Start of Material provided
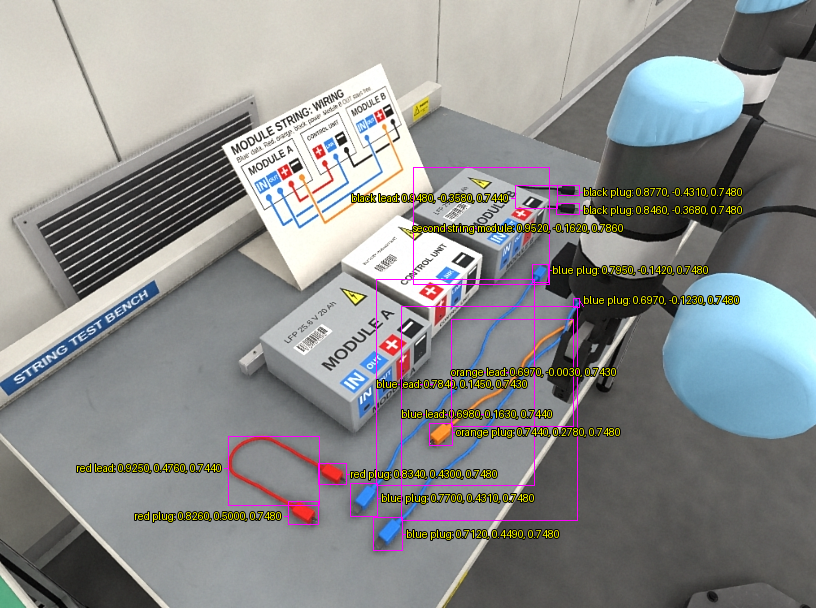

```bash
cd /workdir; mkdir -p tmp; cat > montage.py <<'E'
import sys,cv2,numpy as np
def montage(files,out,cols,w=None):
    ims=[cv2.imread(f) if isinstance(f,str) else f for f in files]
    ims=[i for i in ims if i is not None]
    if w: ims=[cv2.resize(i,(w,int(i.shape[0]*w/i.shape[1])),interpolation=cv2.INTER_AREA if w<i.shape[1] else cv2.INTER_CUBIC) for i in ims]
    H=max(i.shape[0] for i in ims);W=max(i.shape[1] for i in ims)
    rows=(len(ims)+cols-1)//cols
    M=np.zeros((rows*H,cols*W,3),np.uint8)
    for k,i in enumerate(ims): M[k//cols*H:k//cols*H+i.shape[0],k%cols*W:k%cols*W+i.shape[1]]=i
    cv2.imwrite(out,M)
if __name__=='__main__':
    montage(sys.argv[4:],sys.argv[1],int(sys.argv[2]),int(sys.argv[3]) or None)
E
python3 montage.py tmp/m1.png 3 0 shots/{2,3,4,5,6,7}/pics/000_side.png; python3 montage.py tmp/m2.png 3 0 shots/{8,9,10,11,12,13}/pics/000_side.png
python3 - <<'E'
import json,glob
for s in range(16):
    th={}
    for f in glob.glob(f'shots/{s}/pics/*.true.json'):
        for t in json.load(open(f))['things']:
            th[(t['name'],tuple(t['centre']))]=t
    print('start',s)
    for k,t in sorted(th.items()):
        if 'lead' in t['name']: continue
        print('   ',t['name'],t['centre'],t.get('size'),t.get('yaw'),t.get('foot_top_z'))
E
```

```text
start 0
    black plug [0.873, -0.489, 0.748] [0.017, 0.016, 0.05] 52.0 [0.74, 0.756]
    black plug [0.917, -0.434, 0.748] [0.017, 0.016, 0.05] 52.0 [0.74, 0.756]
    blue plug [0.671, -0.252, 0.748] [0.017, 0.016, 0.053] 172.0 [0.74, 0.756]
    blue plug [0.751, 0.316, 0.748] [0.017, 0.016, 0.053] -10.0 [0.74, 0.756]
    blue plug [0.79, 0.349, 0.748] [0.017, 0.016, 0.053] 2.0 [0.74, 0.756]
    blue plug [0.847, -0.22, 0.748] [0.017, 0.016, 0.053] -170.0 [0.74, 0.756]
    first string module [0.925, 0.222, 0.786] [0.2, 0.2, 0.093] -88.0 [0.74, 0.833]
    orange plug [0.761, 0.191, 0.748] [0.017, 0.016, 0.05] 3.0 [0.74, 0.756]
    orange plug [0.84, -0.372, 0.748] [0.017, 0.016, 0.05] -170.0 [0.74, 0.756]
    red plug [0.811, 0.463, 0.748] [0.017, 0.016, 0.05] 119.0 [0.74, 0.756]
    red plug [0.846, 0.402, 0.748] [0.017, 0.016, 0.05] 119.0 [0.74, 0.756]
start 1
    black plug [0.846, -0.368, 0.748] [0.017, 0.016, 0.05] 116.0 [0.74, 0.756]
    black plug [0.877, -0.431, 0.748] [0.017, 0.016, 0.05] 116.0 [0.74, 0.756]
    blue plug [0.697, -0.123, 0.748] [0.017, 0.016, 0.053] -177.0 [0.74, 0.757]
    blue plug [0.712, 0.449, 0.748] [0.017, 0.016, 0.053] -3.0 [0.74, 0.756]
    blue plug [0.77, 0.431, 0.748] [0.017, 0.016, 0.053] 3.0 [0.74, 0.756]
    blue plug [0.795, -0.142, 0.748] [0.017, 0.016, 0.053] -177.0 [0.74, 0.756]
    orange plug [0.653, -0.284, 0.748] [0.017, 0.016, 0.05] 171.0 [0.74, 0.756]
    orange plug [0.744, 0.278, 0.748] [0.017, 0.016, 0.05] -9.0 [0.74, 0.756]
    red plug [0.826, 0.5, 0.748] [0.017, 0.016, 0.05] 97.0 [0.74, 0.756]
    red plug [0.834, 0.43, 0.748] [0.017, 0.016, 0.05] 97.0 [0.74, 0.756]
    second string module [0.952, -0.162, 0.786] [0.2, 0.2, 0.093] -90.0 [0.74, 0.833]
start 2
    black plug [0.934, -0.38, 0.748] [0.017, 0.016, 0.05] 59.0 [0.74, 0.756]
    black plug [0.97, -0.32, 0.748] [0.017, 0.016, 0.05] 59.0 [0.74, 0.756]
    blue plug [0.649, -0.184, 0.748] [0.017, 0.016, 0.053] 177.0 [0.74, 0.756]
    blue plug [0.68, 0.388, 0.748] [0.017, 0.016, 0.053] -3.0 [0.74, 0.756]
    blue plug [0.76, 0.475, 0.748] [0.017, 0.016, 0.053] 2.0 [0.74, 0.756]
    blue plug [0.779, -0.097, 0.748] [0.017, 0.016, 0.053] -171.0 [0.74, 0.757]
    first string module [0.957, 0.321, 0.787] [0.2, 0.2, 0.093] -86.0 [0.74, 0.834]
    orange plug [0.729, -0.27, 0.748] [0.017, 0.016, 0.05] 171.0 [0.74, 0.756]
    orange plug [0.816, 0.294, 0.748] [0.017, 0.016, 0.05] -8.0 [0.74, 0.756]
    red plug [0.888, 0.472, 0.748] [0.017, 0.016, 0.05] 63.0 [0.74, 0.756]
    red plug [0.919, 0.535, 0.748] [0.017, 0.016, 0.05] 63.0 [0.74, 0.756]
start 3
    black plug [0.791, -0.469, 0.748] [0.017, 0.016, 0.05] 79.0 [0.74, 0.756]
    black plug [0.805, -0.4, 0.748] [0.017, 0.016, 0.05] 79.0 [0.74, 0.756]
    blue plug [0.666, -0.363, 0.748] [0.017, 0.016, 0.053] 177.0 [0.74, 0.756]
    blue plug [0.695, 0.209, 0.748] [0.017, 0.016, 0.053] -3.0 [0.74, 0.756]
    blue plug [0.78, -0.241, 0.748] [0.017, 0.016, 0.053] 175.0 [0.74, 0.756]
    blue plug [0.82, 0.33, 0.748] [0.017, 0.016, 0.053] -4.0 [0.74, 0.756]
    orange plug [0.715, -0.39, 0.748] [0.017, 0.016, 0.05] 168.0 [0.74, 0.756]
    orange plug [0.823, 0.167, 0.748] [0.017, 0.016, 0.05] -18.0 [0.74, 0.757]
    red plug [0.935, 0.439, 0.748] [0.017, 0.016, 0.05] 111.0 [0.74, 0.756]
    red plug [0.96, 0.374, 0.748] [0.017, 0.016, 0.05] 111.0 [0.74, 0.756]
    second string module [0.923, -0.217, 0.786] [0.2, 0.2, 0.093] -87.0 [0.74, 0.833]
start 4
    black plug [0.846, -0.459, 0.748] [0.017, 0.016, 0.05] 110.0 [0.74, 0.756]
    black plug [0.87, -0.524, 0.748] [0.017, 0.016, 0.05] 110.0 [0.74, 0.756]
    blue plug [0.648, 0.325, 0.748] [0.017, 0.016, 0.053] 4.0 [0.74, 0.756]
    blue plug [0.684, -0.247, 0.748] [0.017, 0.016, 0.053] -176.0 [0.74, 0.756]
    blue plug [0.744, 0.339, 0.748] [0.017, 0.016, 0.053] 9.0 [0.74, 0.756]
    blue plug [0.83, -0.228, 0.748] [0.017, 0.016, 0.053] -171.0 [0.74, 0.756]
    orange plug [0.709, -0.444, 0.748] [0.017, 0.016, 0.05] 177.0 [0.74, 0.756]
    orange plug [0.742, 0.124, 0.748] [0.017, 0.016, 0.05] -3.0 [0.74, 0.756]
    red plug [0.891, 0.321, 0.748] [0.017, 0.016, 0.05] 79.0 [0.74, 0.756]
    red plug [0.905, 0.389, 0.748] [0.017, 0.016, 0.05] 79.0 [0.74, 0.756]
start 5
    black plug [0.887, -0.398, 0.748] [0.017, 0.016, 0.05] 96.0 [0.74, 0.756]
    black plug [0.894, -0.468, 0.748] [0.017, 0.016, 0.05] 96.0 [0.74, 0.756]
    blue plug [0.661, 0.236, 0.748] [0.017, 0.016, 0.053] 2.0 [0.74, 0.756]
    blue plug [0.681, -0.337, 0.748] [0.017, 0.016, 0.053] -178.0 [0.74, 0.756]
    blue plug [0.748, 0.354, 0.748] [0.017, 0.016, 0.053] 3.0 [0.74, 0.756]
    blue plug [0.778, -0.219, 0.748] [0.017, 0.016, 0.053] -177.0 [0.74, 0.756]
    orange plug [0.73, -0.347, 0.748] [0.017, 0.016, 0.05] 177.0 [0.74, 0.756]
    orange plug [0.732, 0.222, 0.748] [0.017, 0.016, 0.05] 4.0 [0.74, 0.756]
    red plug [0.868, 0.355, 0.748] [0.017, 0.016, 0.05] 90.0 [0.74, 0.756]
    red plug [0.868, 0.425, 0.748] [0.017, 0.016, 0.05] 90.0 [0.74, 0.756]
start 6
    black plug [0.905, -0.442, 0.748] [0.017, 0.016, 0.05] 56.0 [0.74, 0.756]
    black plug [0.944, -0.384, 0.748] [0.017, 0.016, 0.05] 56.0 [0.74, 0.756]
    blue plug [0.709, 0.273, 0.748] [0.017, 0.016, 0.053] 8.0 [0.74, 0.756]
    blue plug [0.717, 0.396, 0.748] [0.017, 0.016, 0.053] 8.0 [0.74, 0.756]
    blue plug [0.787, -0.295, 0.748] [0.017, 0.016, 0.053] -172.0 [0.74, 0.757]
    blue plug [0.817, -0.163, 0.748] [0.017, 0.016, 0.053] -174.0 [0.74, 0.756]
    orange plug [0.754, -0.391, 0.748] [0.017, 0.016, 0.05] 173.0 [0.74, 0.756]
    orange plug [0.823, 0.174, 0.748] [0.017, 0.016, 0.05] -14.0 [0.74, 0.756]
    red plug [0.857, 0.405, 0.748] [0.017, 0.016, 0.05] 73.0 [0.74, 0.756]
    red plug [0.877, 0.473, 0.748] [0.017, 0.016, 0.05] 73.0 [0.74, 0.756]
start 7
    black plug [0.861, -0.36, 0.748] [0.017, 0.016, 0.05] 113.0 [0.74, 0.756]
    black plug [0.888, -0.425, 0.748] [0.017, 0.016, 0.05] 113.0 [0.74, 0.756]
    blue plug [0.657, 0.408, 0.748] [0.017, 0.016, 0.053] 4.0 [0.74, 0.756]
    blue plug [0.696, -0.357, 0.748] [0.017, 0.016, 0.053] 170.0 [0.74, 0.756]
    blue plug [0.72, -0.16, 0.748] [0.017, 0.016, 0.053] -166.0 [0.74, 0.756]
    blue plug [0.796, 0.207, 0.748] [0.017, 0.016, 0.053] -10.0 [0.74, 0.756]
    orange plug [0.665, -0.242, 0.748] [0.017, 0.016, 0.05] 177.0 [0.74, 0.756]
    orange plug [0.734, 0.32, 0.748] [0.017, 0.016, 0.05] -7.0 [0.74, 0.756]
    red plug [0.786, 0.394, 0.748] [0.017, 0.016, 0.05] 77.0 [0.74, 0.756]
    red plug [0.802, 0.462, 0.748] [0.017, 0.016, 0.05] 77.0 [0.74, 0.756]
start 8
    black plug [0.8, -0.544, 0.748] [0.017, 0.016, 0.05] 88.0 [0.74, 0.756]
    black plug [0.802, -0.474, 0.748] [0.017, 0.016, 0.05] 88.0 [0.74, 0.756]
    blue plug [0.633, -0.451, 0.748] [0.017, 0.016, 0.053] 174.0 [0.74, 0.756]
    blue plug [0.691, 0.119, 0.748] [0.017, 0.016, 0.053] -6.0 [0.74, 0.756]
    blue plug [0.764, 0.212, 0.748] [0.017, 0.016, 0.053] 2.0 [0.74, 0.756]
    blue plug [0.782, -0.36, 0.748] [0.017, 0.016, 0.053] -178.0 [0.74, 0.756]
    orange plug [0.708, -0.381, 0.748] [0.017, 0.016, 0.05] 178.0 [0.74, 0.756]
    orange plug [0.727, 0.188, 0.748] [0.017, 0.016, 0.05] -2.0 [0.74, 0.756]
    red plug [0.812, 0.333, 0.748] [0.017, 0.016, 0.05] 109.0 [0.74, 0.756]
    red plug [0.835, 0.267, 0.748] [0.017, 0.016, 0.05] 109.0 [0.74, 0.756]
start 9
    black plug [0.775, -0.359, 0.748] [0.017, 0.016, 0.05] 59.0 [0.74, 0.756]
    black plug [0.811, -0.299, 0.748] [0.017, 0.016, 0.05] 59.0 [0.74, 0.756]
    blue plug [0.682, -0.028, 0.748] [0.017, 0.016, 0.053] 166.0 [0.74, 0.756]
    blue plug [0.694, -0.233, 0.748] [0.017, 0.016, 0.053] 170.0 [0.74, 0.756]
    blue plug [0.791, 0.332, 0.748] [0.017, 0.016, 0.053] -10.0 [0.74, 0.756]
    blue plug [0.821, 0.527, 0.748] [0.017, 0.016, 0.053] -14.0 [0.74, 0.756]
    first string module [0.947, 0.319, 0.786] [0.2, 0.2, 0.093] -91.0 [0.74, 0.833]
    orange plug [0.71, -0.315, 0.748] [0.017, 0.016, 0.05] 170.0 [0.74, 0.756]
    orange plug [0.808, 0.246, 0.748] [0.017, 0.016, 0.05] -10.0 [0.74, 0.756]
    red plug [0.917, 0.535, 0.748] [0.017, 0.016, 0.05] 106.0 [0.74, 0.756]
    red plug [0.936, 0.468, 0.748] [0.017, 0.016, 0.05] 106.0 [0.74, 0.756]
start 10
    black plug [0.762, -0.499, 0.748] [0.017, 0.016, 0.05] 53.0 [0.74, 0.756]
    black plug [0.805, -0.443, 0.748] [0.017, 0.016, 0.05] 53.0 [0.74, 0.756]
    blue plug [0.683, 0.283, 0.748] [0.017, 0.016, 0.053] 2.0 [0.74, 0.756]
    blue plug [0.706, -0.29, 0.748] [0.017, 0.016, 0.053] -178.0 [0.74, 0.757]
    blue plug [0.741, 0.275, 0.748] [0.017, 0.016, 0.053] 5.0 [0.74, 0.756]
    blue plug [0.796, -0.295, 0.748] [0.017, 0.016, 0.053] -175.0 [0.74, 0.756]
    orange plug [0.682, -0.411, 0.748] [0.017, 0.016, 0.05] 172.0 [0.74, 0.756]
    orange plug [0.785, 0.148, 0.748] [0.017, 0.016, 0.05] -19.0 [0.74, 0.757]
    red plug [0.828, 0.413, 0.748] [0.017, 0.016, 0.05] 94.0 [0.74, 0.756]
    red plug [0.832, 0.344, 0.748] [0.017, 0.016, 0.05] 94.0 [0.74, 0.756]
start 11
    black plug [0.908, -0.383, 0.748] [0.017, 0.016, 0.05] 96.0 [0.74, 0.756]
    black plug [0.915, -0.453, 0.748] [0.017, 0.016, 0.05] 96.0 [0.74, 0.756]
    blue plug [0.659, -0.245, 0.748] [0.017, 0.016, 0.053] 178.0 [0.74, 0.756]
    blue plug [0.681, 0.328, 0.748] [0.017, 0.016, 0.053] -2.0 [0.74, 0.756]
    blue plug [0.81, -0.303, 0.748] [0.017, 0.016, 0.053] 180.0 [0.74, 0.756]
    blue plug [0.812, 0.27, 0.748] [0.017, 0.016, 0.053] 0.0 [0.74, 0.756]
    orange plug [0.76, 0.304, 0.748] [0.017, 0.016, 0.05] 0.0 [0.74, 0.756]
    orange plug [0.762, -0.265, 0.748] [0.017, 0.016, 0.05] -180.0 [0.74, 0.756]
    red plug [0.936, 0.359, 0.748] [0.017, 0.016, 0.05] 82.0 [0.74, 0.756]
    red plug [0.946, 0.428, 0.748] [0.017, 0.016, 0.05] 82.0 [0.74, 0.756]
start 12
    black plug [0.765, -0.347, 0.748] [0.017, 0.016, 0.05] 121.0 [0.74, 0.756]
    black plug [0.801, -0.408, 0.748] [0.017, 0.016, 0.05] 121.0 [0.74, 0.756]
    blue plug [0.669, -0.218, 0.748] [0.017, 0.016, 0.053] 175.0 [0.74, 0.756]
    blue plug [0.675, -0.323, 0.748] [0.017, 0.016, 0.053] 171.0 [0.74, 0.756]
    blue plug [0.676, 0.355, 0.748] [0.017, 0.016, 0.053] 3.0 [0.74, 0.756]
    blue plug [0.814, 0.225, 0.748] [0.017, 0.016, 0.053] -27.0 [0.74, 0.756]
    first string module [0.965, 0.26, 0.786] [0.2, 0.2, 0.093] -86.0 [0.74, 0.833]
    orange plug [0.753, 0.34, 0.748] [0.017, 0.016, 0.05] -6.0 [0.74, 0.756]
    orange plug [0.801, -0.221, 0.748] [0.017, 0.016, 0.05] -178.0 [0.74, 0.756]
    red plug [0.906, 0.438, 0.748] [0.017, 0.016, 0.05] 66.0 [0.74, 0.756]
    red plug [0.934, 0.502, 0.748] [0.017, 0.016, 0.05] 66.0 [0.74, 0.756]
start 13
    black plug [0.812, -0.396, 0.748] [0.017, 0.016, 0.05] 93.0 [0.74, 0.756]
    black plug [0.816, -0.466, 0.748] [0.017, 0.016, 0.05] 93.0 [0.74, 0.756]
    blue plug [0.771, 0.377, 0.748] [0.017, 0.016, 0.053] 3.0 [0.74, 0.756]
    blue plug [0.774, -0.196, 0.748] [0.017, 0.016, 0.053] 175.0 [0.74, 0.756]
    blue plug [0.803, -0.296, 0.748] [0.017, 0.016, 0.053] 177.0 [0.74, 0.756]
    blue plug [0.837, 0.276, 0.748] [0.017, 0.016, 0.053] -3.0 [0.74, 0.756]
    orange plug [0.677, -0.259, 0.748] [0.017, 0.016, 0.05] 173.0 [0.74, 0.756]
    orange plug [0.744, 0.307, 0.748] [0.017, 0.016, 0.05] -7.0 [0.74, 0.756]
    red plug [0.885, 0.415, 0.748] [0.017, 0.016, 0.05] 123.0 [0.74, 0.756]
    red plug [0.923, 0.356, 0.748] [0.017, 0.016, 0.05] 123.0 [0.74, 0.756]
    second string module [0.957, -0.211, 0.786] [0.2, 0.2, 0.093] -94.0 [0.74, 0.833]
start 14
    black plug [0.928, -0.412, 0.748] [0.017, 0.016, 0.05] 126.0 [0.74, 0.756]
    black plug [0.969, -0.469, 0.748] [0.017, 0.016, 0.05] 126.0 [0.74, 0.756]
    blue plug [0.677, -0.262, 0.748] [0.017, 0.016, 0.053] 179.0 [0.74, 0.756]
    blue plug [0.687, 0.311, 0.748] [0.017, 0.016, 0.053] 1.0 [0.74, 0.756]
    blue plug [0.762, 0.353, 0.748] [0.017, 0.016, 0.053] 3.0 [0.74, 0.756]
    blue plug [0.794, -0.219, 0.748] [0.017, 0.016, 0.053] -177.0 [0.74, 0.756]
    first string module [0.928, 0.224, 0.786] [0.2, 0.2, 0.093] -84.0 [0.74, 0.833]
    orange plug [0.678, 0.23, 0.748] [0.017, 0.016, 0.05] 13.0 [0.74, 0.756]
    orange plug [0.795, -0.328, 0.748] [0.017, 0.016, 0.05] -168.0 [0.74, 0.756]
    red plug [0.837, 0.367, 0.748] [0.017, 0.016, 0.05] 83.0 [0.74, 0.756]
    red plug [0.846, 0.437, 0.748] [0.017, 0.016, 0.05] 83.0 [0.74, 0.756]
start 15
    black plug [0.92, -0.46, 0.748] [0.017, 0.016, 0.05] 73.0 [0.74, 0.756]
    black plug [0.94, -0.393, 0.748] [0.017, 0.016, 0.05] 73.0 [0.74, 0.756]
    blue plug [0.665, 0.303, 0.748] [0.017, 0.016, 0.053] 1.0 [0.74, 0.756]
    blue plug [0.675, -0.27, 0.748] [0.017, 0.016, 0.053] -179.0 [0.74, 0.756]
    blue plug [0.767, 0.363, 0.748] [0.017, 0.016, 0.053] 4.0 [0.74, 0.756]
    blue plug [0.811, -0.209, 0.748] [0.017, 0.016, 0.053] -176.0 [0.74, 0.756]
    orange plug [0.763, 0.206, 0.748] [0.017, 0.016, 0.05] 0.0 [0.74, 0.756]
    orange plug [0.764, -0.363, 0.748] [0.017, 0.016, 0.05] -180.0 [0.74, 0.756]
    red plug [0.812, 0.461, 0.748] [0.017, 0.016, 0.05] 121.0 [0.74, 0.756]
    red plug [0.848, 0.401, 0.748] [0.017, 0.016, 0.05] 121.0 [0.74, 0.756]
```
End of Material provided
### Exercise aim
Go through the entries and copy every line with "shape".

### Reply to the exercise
    if w: ims=[cv2.resize(i,(w,int(i.shape[0]*w/i.shape[1])),interpolation=cv2.INTER_AREA if w<i.shape[1] else cv2.INTER_CUBIC) for i in ims]
    H=max(i.shape[0] for i in ims);W=max(i.shape[1] for i in ims)
    for k,i in enumerate(ims): M[k//cols*H:k//cols*H+i.shape[0],k%cols*W:k%cols*W+i.shape[1]]=i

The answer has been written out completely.